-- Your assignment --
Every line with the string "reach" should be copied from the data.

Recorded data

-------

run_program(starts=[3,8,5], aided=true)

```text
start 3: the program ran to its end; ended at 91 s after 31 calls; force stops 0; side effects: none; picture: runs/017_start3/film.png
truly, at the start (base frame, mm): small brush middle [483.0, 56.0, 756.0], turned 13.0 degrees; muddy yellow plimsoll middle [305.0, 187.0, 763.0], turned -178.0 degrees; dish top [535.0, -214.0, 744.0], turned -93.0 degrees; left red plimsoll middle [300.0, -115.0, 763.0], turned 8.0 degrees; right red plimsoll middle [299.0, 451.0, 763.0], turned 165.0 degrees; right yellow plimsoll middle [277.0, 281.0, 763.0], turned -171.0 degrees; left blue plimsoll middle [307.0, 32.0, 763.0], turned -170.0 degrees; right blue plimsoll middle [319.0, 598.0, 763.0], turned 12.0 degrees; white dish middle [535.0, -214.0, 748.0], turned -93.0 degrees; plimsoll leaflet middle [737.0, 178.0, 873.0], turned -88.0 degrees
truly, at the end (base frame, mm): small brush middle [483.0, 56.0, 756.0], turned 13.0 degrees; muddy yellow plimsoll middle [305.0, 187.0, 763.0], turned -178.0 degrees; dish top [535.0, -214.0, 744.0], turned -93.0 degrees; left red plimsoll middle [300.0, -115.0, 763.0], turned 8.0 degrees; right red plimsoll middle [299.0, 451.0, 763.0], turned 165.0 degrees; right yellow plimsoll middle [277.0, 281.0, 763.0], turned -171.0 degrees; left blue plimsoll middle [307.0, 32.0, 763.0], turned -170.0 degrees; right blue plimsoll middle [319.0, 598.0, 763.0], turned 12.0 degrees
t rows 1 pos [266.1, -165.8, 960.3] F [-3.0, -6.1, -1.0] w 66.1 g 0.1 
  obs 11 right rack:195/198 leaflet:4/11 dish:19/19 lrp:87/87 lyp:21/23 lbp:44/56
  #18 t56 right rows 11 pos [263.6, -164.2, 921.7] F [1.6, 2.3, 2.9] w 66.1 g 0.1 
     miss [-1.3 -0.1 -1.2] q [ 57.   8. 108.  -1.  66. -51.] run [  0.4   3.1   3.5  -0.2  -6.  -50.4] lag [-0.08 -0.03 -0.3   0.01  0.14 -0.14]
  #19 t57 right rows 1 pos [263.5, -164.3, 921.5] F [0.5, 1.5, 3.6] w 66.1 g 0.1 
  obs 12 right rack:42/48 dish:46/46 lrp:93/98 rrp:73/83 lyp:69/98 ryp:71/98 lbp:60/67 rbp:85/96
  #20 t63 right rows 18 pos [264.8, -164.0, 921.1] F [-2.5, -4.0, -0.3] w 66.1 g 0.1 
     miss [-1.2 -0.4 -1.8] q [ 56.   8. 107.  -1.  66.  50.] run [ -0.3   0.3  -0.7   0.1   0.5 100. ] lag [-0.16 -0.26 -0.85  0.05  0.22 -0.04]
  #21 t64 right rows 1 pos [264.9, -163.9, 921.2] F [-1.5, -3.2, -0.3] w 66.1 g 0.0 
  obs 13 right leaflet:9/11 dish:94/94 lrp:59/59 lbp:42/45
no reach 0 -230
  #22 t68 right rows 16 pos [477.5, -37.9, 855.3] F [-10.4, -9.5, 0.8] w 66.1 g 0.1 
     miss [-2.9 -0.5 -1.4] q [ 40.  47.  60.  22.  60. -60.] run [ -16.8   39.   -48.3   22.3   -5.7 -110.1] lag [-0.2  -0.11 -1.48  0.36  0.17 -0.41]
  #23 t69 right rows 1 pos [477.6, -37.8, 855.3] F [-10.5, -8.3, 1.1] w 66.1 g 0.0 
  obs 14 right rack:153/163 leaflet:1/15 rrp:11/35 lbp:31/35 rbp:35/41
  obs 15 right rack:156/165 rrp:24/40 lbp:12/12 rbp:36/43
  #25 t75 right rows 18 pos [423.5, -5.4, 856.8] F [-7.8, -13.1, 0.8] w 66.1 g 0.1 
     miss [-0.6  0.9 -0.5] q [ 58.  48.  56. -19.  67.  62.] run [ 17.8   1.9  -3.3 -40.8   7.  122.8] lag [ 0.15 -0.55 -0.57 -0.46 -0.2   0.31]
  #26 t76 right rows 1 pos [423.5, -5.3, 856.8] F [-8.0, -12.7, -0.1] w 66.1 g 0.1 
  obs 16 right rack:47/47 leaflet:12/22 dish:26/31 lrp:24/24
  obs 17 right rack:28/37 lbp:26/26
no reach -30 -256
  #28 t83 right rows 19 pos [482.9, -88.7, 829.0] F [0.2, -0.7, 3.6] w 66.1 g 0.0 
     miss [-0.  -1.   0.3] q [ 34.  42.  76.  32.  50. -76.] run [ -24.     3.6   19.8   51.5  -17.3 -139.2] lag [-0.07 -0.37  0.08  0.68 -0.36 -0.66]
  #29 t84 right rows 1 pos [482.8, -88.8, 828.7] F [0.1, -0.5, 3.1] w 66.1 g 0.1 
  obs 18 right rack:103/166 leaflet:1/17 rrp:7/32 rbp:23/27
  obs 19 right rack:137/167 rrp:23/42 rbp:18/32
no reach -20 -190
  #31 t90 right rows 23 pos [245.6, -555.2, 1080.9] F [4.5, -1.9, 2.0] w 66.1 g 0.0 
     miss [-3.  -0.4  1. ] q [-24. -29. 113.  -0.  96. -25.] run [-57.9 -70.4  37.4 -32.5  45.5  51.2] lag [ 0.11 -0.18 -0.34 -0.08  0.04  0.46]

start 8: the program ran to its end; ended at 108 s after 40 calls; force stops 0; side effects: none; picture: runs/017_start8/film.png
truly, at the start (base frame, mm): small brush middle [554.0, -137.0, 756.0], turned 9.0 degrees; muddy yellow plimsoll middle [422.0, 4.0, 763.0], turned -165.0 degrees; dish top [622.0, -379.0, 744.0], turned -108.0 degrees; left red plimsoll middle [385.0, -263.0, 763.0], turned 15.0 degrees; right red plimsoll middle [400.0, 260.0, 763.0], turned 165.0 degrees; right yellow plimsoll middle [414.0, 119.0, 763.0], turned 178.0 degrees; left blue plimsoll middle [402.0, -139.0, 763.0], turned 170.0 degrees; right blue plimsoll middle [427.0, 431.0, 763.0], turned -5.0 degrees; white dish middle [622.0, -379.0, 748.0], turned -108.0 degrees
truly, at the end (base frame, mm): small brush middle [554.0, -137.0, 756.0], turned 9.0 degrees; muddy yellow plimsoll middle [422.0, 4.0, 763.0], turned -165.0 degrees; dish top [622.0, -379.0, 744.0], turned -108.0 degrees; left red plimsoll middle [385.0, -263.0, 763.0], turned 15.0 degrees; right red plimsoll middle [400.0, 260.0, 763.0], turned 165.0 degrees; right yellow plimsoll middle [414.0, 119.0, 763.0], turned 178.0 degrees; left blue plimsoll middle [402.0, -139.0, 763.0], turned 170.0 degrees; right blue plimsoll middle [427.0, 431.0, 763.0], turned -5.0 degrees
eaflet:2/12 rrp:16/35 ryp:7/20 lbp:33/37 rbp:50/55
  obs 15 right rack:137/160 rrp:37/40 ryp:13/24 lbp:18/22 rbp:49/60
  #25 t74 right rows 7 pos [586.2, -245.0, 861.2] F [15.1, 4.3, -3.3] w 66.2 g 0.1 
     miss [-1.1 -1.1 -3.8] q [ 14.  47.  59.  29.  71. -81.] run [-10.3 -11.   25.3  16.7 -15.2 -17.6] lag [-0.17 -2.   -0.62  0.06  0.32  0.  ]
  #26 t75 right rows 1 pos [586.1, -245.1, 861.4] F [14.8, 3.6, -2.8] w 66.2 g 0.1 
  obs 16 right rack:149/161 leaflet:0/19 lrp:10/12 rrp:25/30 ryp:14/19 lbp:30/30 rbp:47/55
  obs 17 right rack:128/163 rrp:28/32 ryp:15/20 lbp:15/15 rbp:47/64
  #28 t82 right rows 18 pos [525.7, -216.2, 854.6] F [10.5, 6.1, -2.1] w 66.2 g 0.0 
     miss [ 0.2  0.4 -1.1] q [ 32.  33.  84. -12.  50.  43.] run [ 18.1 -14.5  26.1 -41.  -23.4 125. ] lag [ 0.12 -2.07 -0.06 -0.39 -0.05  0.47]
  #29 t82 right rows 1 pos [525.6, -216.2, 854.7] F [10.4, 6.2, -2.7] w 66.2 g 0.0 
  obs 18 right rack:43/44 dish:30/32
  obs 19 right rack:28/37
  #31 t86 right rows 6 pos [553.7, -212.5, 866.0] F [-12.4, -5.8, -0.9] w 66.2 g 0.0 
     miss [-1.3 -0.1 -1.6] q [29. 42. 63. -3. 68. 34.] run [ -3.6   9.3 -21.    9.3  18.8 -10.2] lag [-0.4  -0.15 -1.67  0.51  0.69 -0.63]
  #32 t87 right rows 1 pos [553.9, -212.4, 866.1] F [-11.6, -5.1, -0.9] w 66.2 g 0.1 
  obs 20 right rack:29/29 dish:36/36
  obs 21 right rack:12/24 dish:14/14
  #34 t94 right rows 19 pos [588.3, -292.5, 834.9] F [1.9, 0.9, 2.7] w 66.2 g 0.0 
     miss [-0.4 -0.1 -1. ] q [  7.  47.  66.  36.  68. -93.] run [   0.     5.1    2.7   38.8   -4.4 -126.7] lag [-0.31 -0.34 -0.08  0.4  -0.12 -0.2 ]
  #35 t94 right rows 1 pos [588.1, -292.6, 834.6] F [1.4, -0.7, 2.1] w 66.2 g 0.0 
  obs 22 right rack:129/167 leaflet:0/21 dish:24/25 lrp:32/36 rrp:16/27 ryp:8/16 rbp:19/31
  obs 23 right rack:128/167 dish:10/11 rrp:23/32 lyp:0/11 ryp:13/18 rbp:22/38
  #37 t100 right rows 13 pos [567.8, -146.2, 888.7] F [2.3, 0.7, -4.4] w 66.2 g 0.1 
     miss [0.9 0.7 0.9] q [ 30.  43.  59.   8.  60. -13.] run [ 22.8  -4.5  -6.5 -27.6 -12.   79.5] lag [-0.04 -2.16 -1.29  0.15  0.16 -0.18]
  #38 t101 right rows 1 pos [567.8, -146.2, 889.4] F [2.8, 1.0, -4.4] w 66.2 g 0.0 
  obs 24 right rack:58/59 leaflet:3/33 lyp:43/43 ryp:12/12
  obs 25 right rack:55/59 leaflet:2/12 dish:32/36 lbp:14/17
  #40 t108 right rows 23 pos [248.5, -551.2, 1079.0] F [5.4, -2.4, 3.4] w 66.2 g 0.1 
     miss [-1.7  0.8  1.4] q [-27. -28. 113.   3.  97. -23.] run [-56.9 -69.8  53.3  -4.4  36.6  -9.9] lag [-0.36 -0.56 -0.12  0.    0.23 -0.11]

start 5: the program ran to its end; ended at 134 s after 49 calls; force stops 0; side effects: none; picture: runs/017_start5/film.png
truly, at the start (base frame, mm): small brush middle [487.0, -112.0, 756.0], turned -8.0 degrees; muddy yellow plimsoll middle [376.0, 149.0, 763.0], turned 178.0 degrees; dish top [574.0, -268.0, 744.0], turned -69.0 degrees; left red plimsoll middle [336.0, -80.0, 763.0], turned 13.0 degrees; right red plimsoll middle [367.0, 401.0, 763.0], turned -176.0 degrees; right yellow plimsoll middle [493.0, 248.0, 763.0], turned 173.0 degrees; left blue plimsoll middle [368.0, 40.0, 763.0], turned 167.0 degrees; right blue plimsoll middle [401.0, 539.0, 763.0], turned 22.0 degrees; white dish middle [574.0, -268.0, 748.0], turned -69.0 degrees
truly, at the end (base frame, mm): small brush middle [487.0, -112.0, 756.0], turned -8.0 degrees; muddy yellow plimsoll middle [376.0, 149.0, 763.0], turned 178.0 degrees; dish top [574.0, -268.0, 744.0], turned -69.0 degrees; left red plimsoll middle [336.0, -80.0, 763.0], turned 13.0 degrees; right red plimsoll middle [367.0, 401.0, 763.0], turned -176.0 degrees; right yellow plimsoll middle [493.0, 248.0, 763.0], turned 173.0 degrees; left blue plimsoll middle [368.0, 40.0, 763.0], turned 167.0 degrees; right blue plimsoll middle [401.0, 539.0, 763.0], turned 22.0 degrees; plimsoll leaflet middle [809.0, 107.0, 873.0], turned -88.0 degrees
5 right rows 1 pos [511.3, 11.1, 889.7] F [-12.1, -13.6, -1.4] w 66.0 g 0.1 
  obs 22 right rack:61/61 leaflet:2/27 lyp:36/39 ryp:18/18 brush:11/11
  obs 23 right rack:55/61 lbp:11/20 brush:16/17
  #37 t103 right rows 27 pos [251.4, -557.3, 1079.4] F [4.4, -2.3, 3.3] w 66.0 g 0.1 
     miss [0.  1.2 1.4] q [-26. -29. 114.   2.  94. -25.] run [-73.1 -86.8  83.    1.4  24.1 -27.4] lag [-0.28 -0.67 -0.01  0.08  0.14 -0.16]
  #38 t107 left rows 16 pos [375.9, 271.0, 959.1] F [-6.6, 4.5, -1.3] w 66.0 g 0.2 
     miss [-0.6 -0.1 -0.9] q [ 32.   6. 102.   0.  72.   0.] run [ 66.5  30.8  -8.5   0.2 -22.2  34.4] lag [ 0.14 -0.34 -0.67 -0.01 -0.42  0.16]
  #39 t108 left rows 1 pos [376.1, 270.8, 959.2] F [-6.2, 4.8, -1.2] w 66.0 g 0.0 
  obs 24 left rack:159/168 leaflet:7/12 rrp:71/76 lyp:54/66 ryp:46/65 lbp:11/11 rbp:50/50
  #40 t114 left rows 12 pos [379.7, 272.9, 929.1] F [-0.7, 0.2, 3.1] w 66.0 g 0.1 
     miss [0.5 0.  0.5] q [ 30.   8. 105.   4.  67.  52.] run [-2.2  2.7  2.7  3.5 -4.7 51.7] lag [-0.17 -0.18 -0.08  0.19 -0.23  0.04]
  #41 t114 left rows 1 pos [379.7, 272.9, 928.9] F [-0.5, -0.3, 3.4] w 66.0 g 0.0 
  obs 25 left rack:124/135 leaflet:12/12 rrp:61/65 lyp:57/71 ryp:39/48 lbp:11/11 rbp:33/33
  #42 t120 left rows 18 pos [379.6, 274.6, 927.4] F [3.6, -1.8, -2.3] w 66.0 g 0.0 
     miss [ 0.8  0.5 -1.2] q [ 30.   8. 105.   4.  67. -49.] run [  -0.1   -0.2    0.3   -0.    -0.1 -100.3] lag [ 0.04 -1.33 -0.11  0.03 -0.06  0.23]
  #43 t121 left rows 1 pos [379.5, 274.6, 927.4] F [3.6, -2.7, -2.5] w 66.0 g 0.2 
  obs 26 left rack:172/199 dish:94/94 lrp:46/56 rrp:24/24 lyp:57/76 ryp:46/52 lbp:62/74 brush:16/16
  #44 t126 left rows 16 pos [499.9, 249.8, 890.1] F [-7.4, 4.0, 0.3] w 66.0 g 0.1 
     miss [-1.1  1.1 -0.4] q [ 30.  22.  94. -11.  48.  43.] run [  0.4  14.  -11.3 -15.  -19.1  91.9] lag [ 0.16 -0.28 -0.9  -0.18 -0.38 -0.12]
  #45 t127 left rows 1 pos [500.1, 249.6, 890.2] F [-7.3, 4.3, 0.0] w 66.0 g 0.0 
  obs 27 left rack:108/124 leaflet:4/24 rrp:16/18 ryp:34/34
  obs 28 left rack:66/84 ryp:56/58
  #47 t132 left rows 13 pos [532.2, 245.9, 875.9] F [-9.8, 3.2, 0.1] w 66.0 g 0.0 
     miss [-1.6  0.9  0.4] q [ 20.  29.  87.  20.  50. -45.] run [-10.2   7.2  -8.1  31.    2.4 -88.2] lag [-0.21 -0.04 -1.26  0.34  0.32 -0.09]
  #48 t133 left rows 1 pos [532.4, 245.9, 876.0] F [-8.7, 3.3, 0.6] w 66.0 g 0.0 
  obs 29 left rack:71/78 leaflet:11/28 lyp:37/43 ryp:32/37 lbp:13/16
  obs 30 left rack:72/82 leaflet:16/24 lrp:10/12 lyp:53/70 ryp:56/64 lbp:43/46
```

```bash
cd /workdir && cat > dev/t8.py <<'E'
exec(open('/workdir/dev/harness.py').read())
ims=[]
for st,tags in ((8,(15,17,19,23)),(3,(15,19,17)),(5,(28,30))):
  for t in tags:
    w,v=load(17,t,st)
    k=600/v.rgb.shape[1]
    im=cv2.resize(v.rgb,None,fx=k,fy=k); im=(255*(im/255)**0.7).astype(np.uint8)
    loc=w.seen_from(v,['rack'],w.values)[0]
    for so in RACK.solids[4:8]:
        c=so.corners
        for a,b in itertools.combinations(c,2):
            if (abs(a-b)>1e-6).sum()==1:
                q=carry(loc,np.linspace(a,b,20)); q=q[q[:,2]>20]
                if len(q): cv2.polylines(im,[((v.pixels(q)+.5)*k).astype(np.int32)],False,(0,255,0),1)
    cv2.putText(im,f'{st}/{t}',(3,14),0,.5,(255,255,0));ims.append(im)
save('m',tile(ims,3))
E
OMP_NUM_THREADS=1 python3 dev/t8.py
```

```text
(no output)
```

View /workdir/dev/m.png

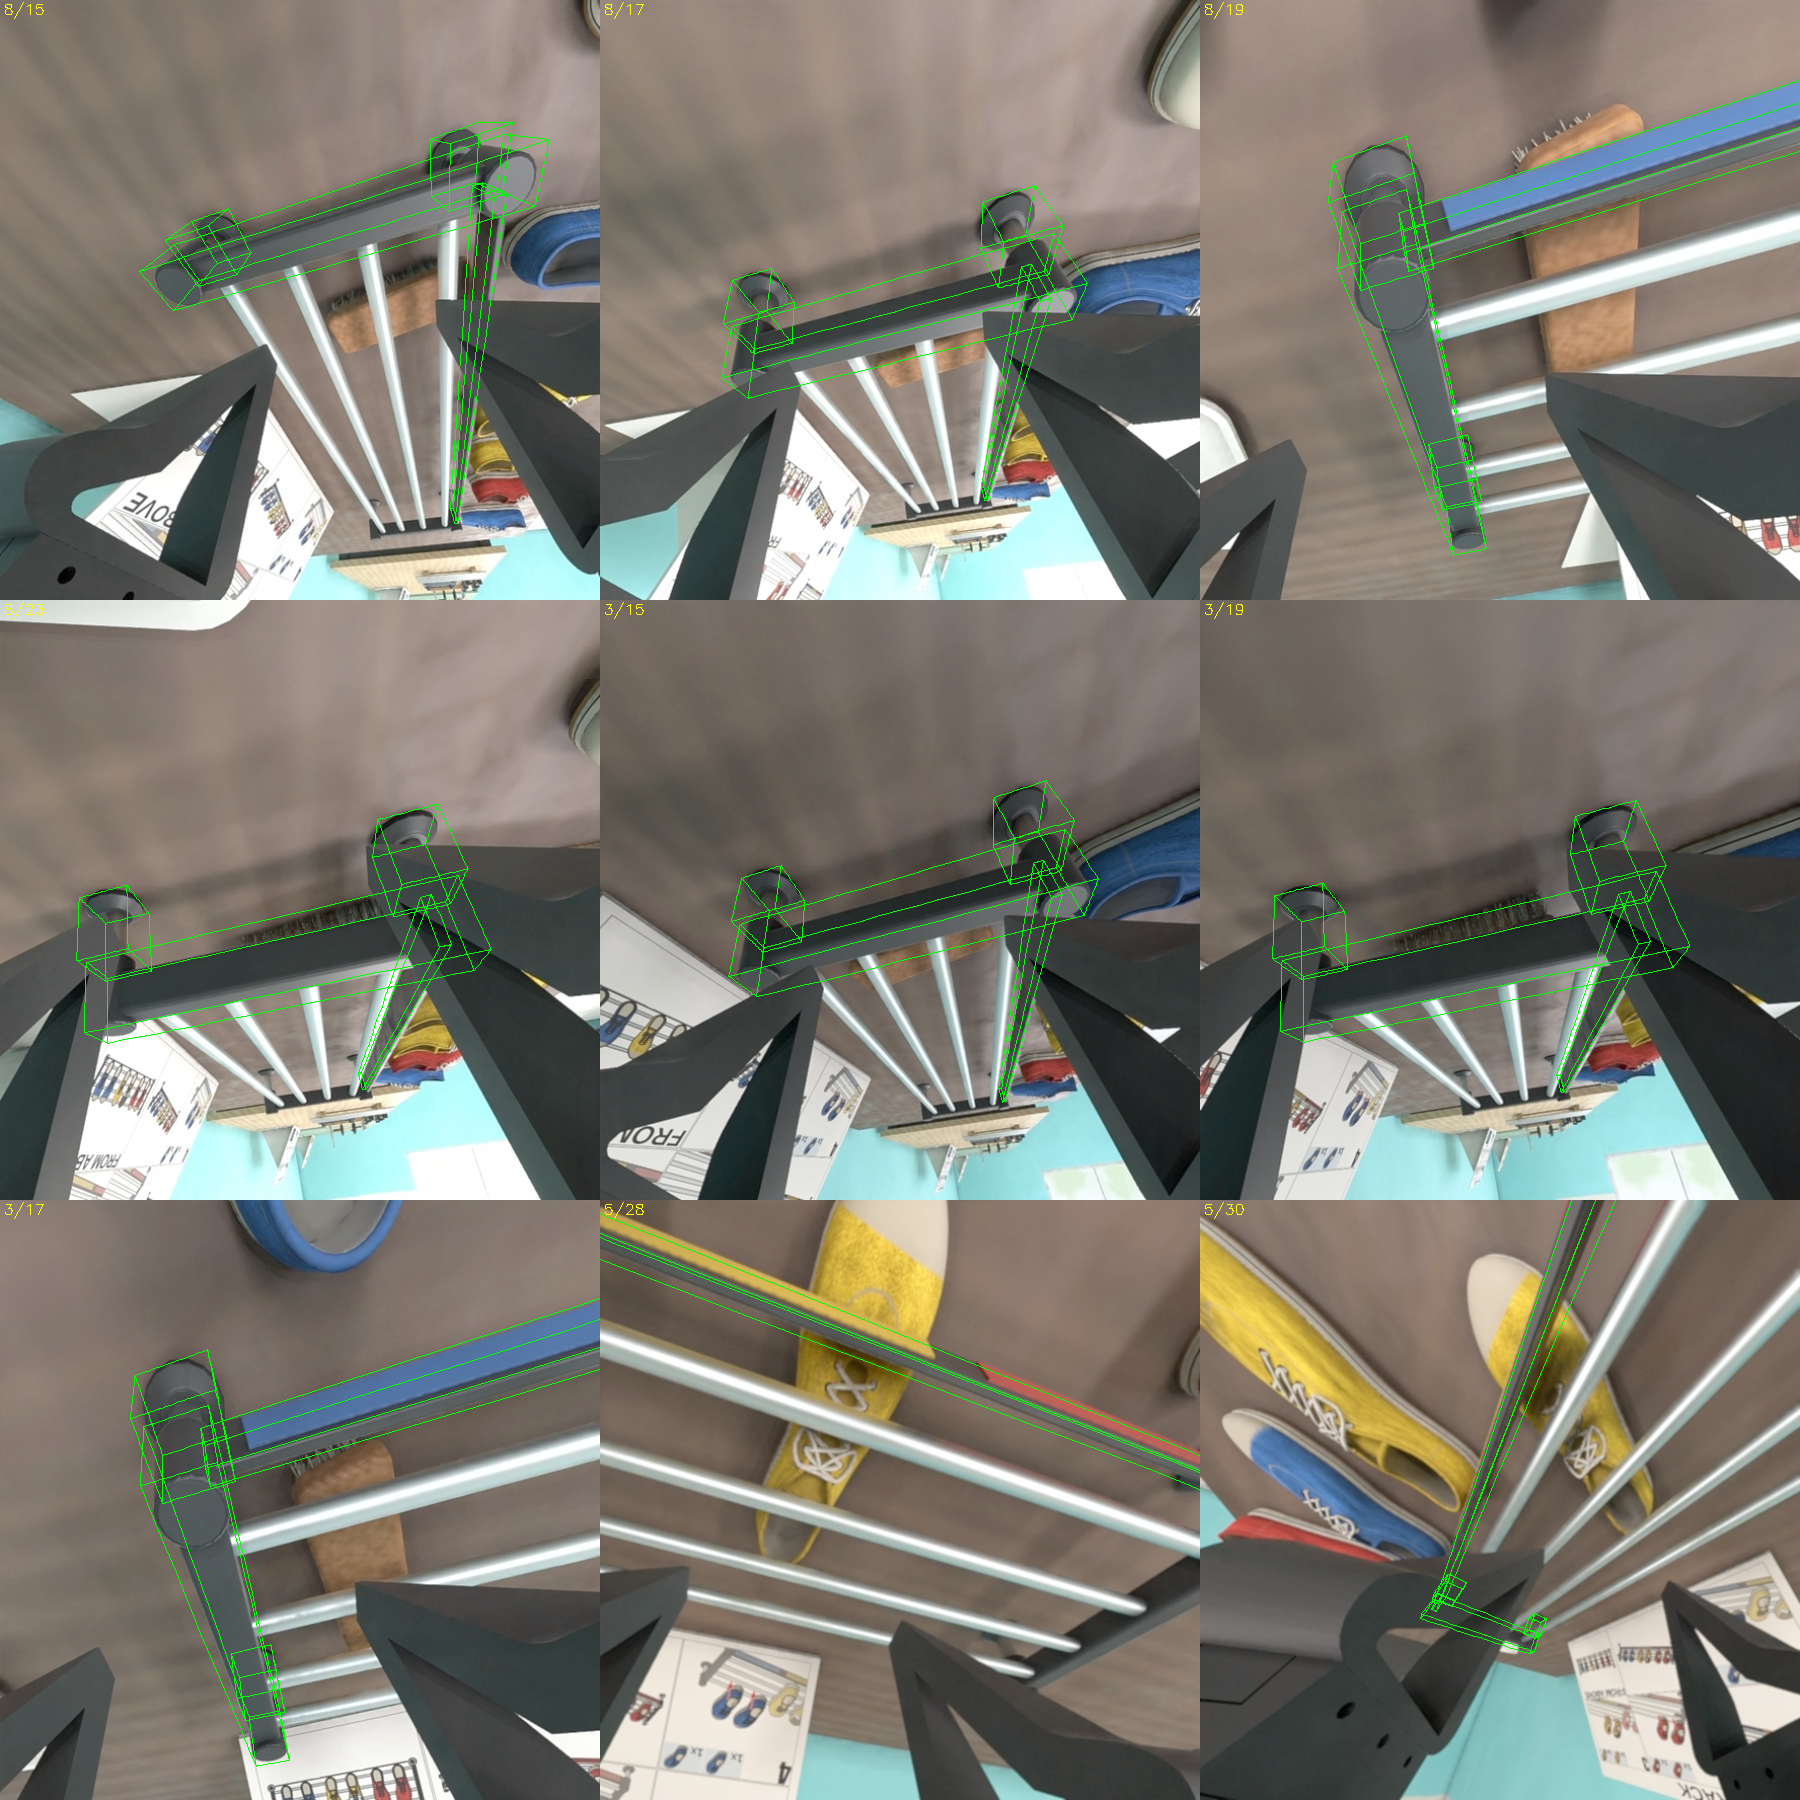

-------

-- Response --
no reach 0 -230
no reach -30 -256
no reach -20 -190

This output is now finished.